Elderly patients in our study had more comorbidities than the younger patients as expected. Patients had significantly more hypertension, sleep apnea, and dyslipidemia. This is concordance with previous reports in the literature [8, 21]. It has been well studied that elderly patients have more chronic conditions and comorbidities, and more frail elderly patients have higher postoperative complications [17].

We observed that the elderly patients in Group B had a longer LOS by 1 day, but the same group had a lower early readmission rate. The readmission rates were 10 and 7 % in Groups A and B, respectively, which may be higher than what has been reported in the literature [22]. This may be because the parameter included all patients who had any emergency room (ER) visit within 30 days after the discharge, even if the patient’s disposition at the time of subsequent ER visit was not to be admitted to the hospital. It is still unclear as to why the readmission rate is lower in the elderly group compared to the younger group. The extra LOS may have made the difference in the immediate readmission rate during the first 30 day postoperative period, but further investigation is necessary to verify such a hypothesis. Certainly in our institution, we tend to be more conservative with our discharges for the elderly patients, as is reflected in the analysis.

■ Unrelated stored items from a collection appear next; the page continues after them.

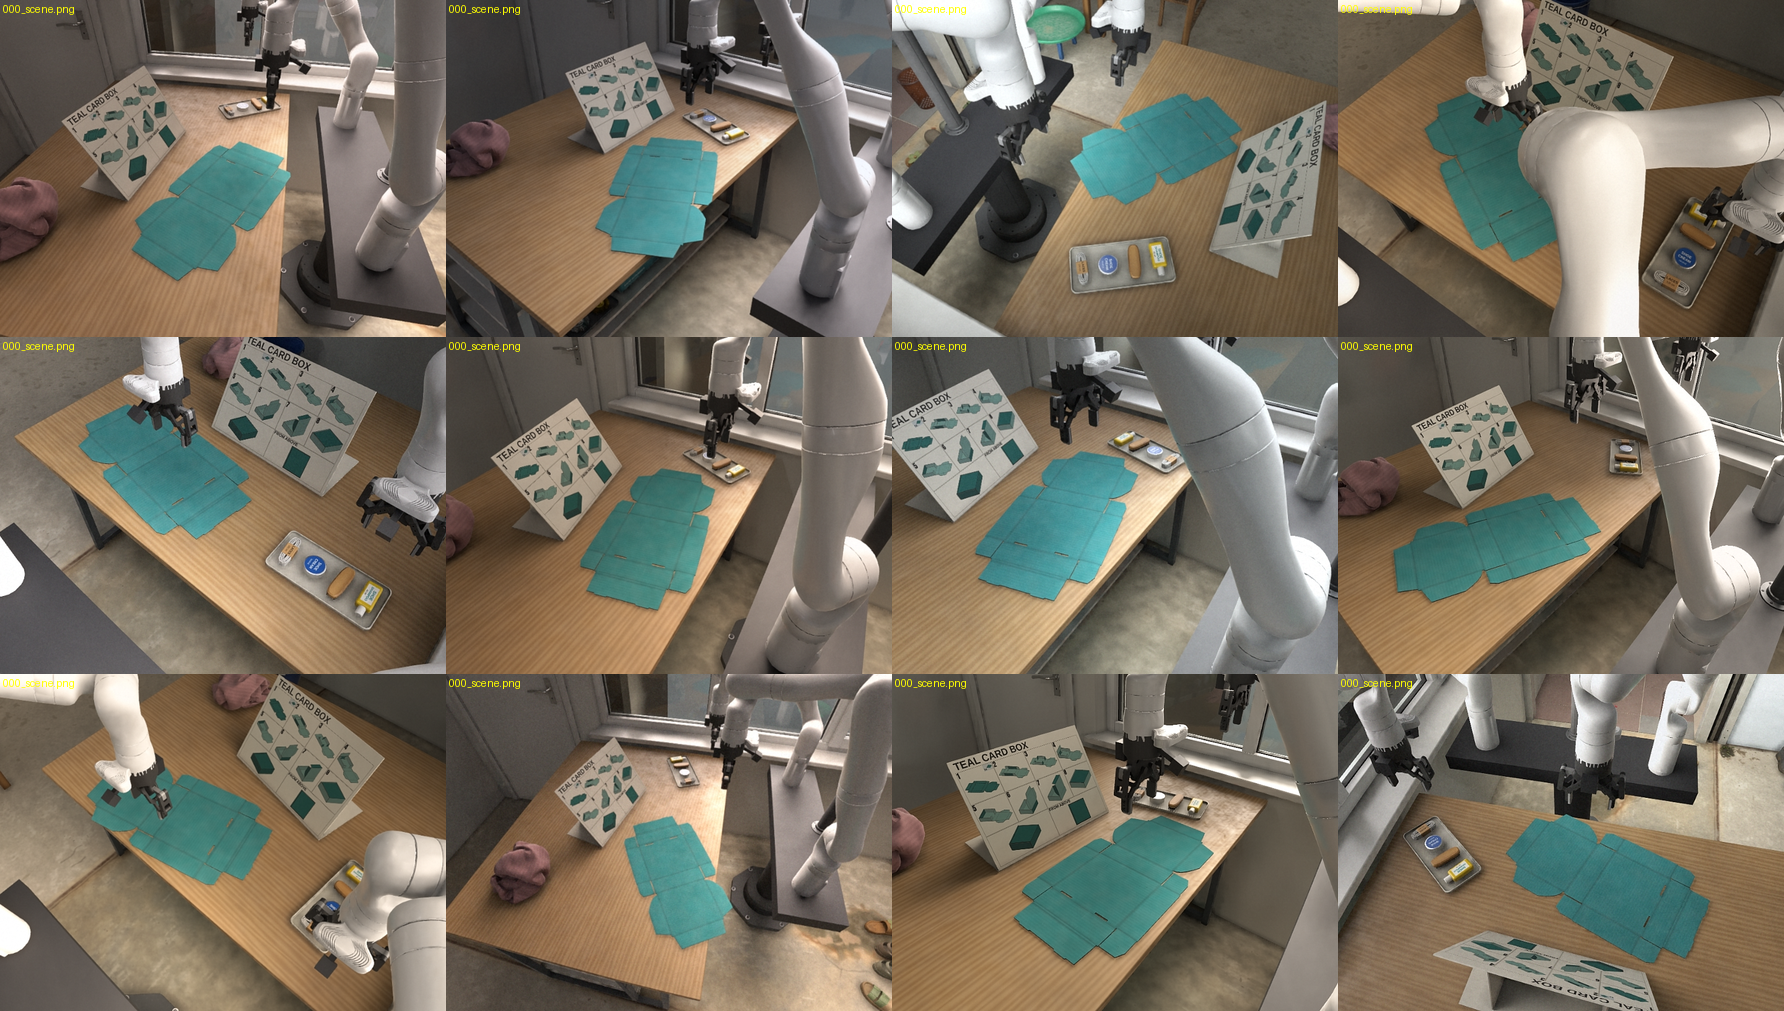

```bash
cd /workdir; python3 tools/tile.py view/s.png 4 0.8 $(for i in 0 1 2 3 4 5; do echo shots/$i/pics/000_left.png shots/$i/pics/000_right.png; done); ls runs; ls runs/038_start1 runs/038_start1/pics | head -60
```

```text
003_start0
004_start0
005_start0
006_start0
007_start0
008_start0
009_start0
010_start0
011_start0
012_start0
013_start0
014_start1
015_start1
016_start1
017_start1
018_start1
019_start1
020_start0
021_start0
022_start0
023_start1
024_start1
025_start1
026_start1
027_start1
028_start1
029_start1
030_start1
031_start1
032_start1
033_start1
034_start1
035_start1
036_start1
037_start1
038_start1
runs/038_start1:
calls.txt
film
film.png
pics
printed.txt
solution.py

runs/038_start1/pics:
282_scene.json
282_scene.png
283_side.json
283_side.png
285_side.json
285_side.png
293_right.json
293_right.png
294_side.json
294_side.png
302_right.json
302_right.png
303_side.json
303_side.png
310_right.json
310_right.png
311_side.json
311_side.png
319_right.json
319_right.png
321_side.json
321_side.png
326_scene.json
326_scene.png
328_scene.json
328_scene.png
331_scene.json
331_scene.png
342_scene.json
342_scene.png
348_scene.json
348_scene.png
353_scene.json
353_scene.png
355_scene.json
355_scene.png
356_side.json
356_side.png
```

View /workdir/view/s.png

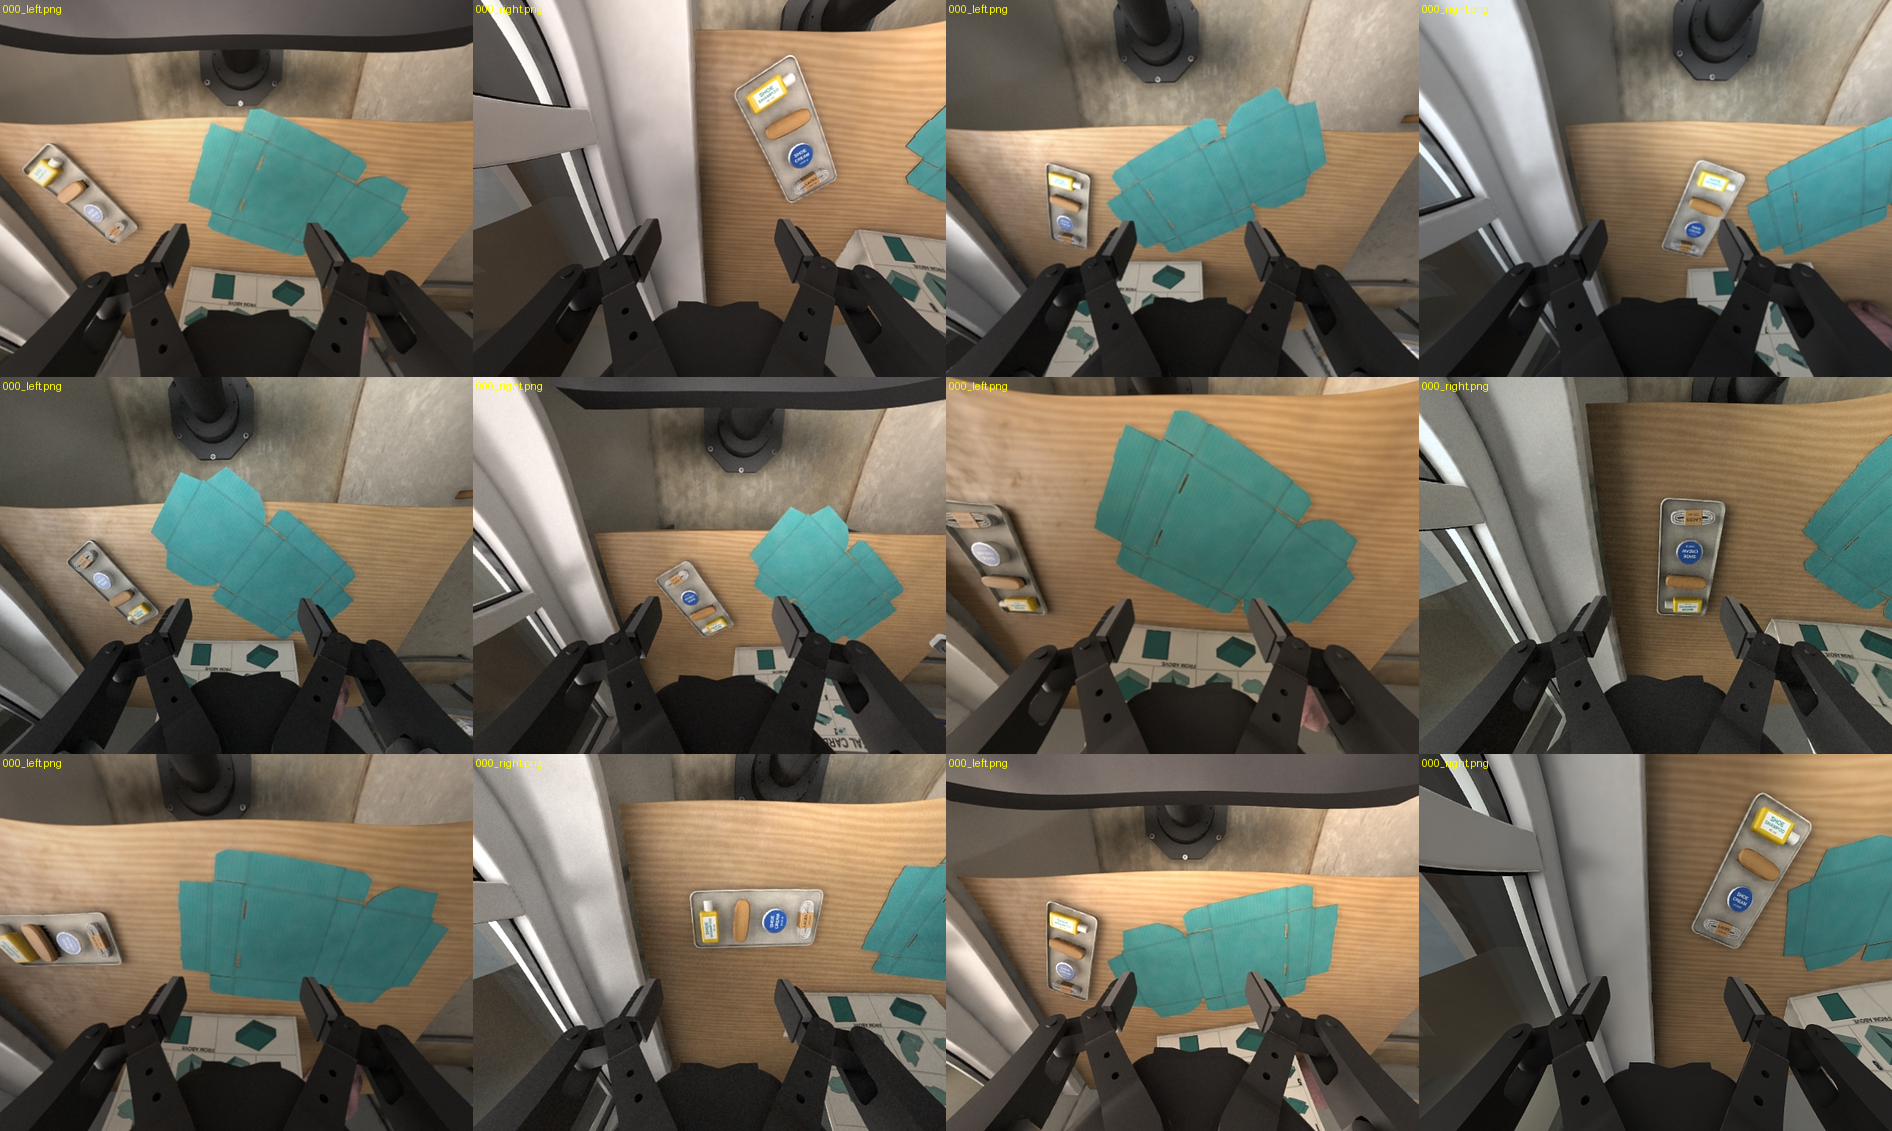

However, our results show that the outcomes are comparable between the two groups in terms of surgical safety. Besides the new-onset GERD, all the other analyzed complication parameters, including but not limited to wound infection, obstruction, stricture, leak, hemorrhage, nausea, vomiting, DVT, PE, or hernia, failed to show any significant differences between the younger and older patients. The new-onset reflux can be explained by the higher percentage of gastric band patients in Group B since severe reflux is a well-documented complication after gastric band placement [23]. The higher incidence of new-onset GERD in this group needs further investigation because the rate only reflects a patient’s subjective complaints postoperatively rather than based on objective measurements or findings. In any case, these symptoms were treated satisfactorily with proton-pump inhibitors or h2 antagonist medications.

The limitations of this study include the heterogeneity of the timeframe analyzed for the two populations. However, this is a large population of patients 65 years of age and older from a single institution, which adds strength to the data.

Conclusion

This analysis of patients who are 65 years of age and older supports that bariatric surgery can be safely performed without additional short-term postoperative complications when compared to younger patients, even though the older group was proven to be more ill. Older patients should be well informed prior to the surgery of increased length of stay and incidence of reflux. Overall, as our data suggest, age greater than 65 should not be used as a contraindication to bariatric surgery.